= Nishiiwai District, Iwate =

District in Iwate prefecture, Japan

- Japan > Tōhoku region > Iwate Prefecture > Nishiiwai District

Location of Nishiiwai District in Iwate Prefecture

Nishiiwai (西磐井郡, Nishiiwai-gun) is a district located in Iwate Prefecture, Japan.

As of June 1, 2019, the district has an estimated population of 7,440 with a density of 117 pd/sqkm. The total area is 63.39 km2.

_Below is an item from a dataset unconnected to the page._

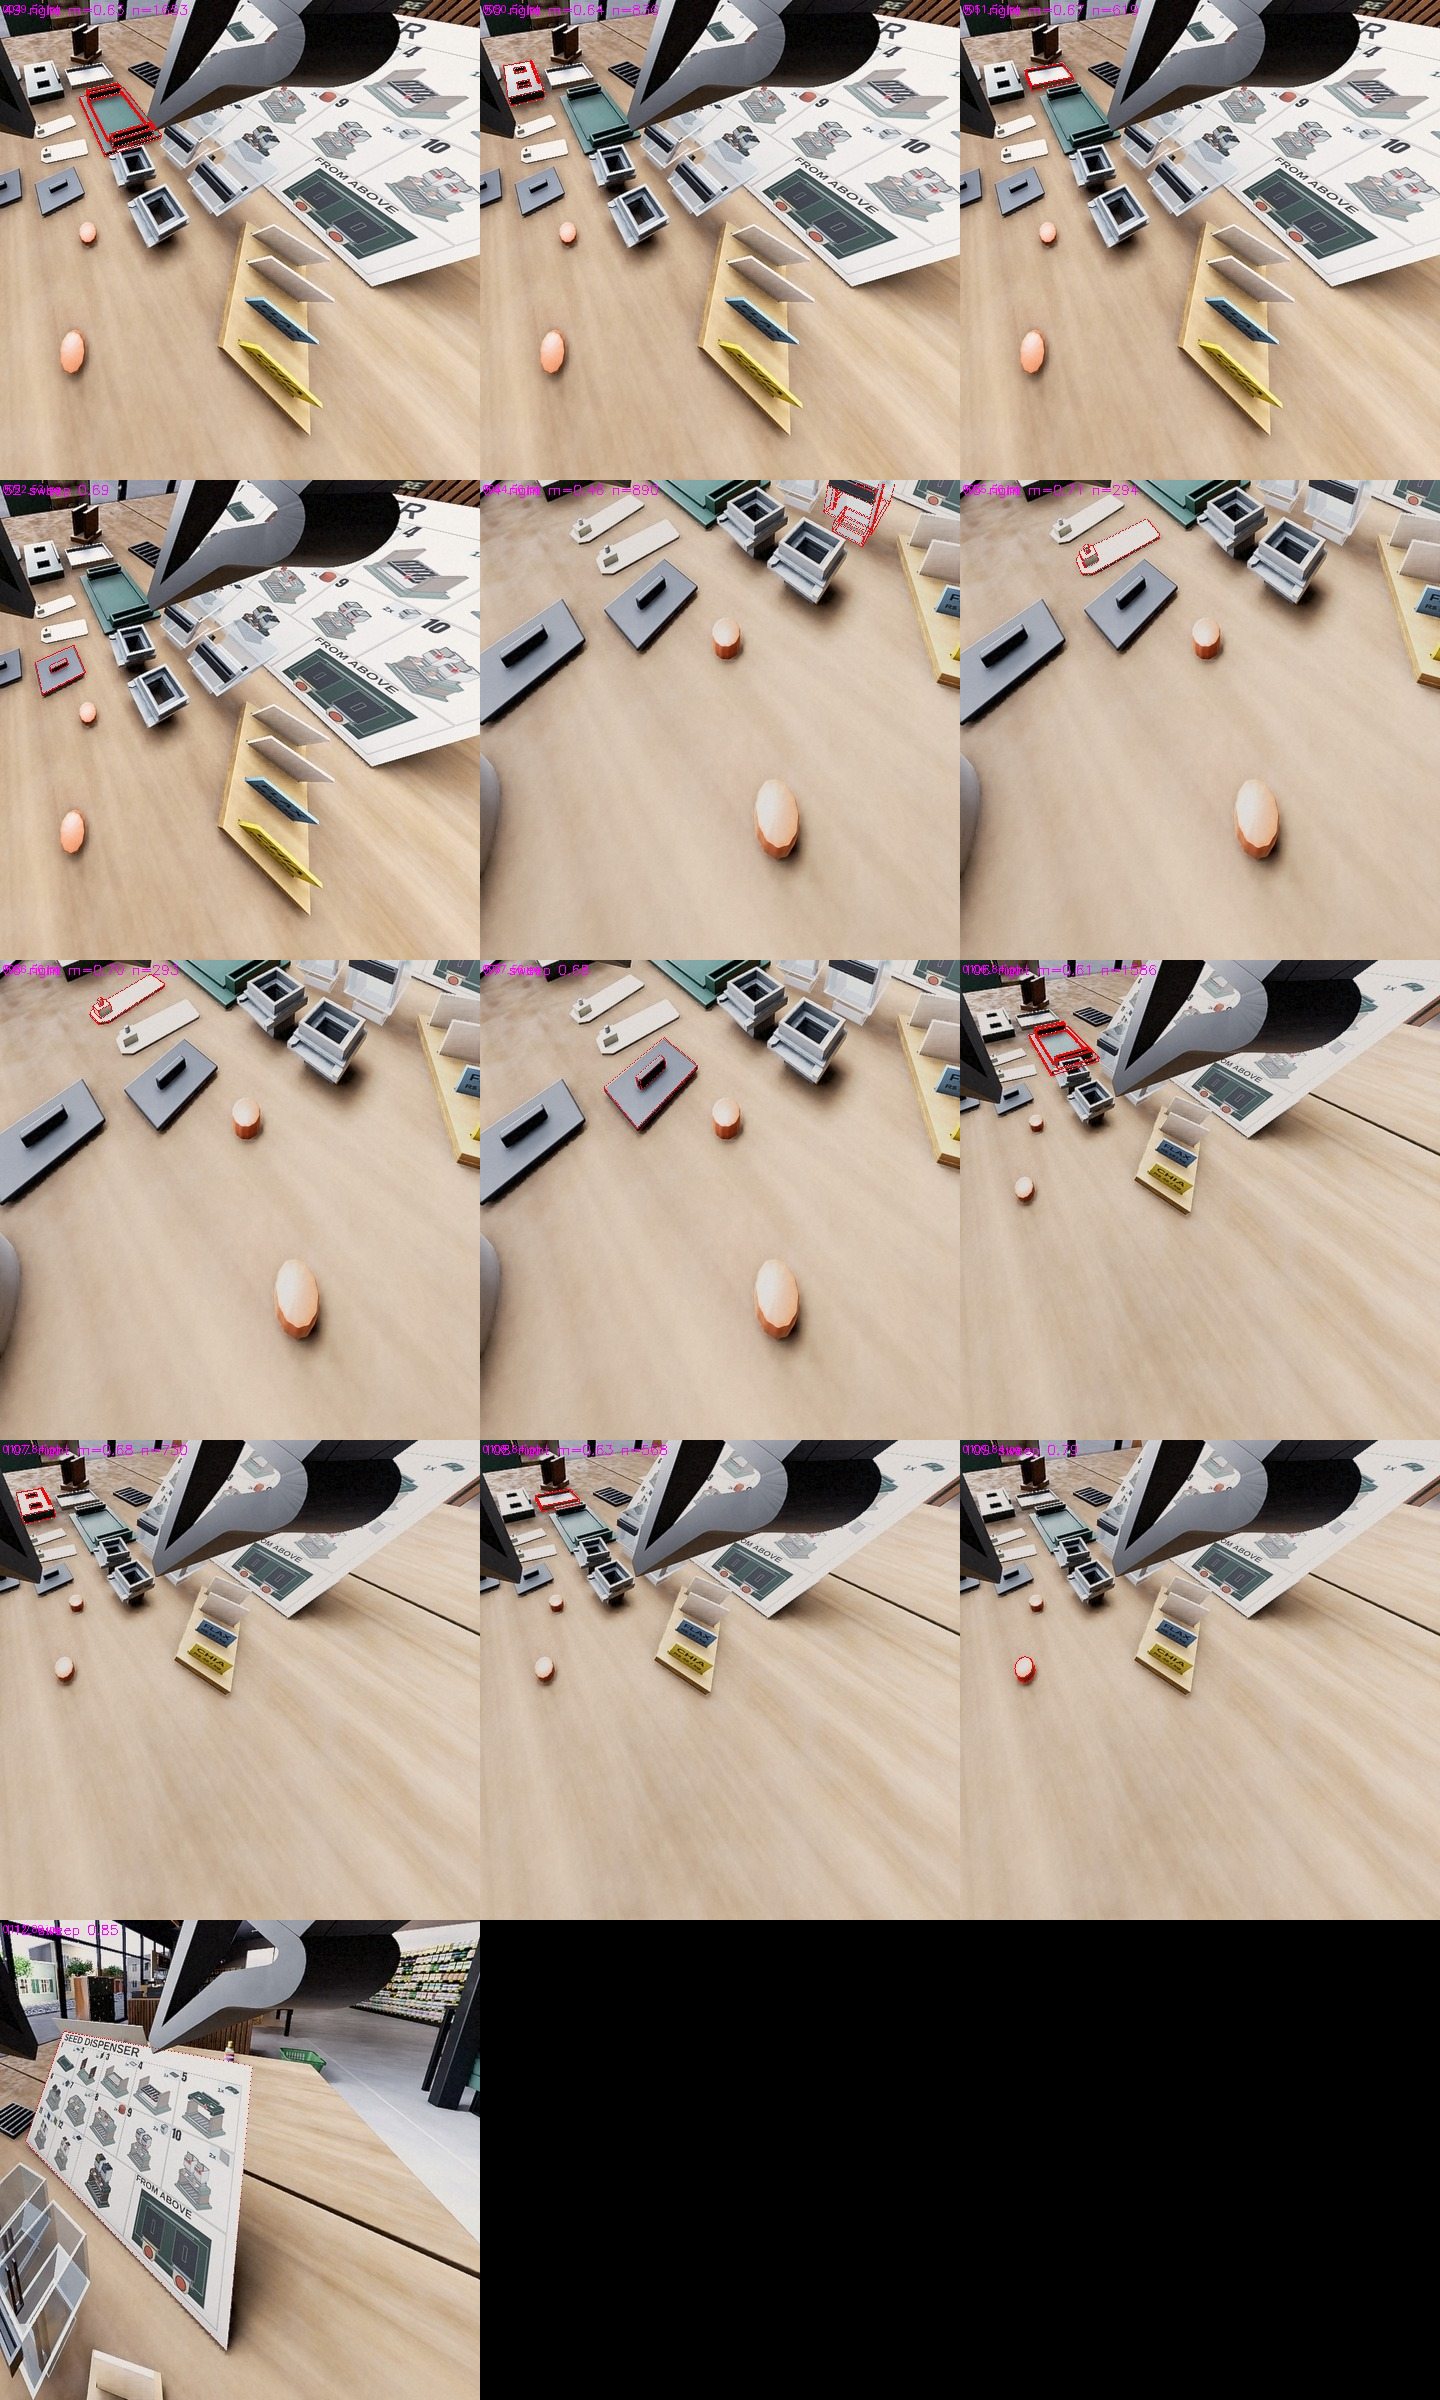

After the third city of Ichinoseki creation on September 20, 2005, the district has only one town left.
- Hiraizumi

==Post-WWII timeline==
- January 1, 1948 - The village of Yamame gained town status.
- April 1, 1948 - The town of Ichinoseki, Yamame, Nakasato, and Madaki merged to form the city of Ichinoseki (1st generation).
- October 1, 1953 - The village of Hiraizumi gained town status.
- January 1, 1955
  - The villages of Yasaka, Hagisho, and Ganmi merged with the village of Maikawa from Higashiiwai District and the city of Ichinoseki (1st generation) to form the city of Ichinoseki (2nd generation).
  - The village of Hanaizumi, Nagai, Dotsu, Aburajima, Oimatsu, and Higata merged to form the town of Hanaizumi.
- April 15, 1955 - The town of Hiraizumi merged with the village of Nagashima from Higashiiwai District to form the town of Hiraizumi.
- September 1, 1956 - The city of Ichinoseki (2nd generation) absorbed parts of the town of Hiraizumi.
- September 30, 1956 - The village of Kanazawa was merged into the town of Hanaizumi.
- May 1, 1964 - The city of Ichinoseki (2nd generation) absorbed parts of the town of Hiraizumi for the second time.
- September 20, 2005 - The town of Hanaizumi merged with the towns of Daitō, Higashiyama and Senmaya, and the villages of Kawasaki and Murone, all from Higashiiwai District, and the old city of Ichinoseki (2nd generation) to create the new city of Ichinoseki (3rd generation).